Problemy Gaz-System Pogoni Szczecin. "Jeszcze nie byliśmy w nowej hali"

Gaz-System Pogoń spotkaniem z Wybrzeżem Gdańsk zakończył serię sparingów. Szczecinianie zainaugurują ligę meczem z Vive Targami, a nie mieli jeszcze okazji trenować w nowej hali.

Gaz-System Pogoń Szczecin zakończył serię sparingów meczem pokazowym w Sławnie. - Było to bardzo fajne spotkanie. Jestem trochę zawiedziony tempem, bo był w naszym wykonaniu piknik. Sprawdzałem analizę spotkania, straciliśmy 13 bramek z kontry na 28, z czego 10 po naszych błędach. Zdobywaliśmy bramki z karnych, ale są one wynikiem faulu przy czystym rzucie. W drugiej połowie mieliśmy fajny zryw, podczas którego rzuciliśmy pięć bramek z rzędu. Później jednak wróciliśmy do zbyt powolnej gry. Po to są te spotkania, jak popełniać błędy to tutaj, a nie w meczach ligowych. Gratuluję Wybrzeżu, dzięki chłopakom stworzył się fajny zespół. W Gdańsku jest zespół młodych zawodników z umiejętnościami, wspartych Marcinem Lijewskim robiącym różnicę - ocenił Rafał Biały.
[ad=rectangle]
Szczecinianie zainaugurują sezon meczem z Vive Targi Kielce. To nie trudny rywal na początek sezonu stanowi podstawowy problem drużyny ze stolicy województwa zachodniopomorskiego. - Nie ma to znaczenia, bo każdy musi się spotkać z Vive. My gramy z nimi w pierwszej kolejce. Trzeba będzie się z nimi tłuc. Faworytem jest Vive i wszyscy zdają sobie z tego sprawę. My się nie poddamy. To będzie dobry mecz do analizy. Dopóki piłka w grze, wszystko jest możliwe. Mam nadzieję, że uda nam się przed inauguracją potrenować w nowej hali, bo jeszcze w niej niestety nie byliśmy - zauważył szkoleniowiec Gaz-System Pogoni.

Ten sezon może być przełomowy dla szczecińskiej piłki ręcznej, która dotychczas nie dysponowała dobrymi warunkami infrastrukturalnymi.

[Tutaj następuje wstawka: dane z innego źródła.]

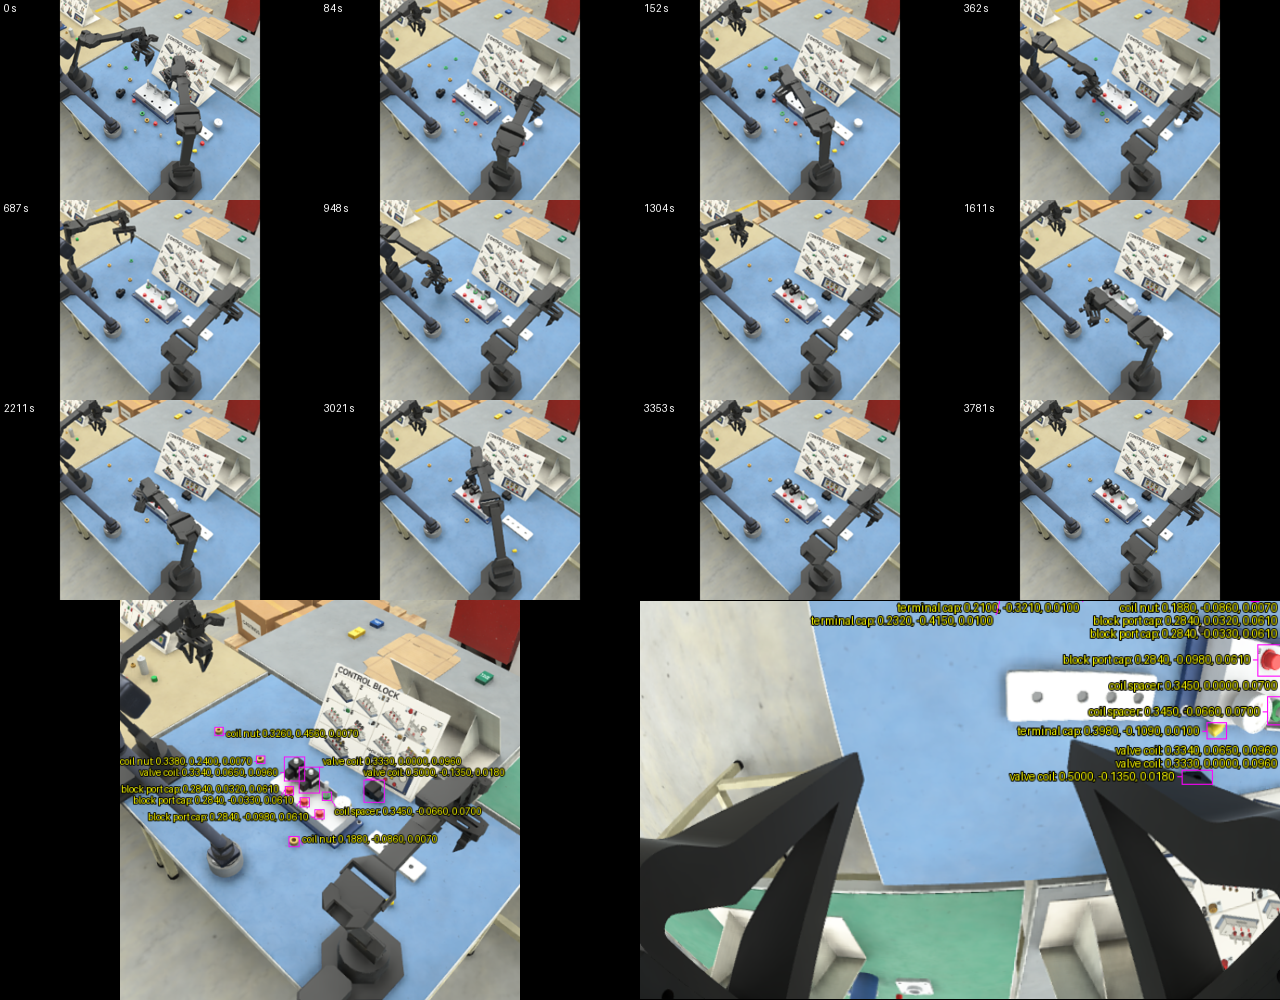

Nowa hala, to też nowe problemy. - Wszystko fajnie, mamy piękną halę, ale w Szczecinie jest wiele zespołów i długo potrwa zanim się ustali kto kiedy trenuje. My w tej hali jeszcze nie byliśmy. To duży problem, bo jak nie uda się w niej potrenować przed inauguracją, to zagramy jak na wyjeździe - martwi się Biały.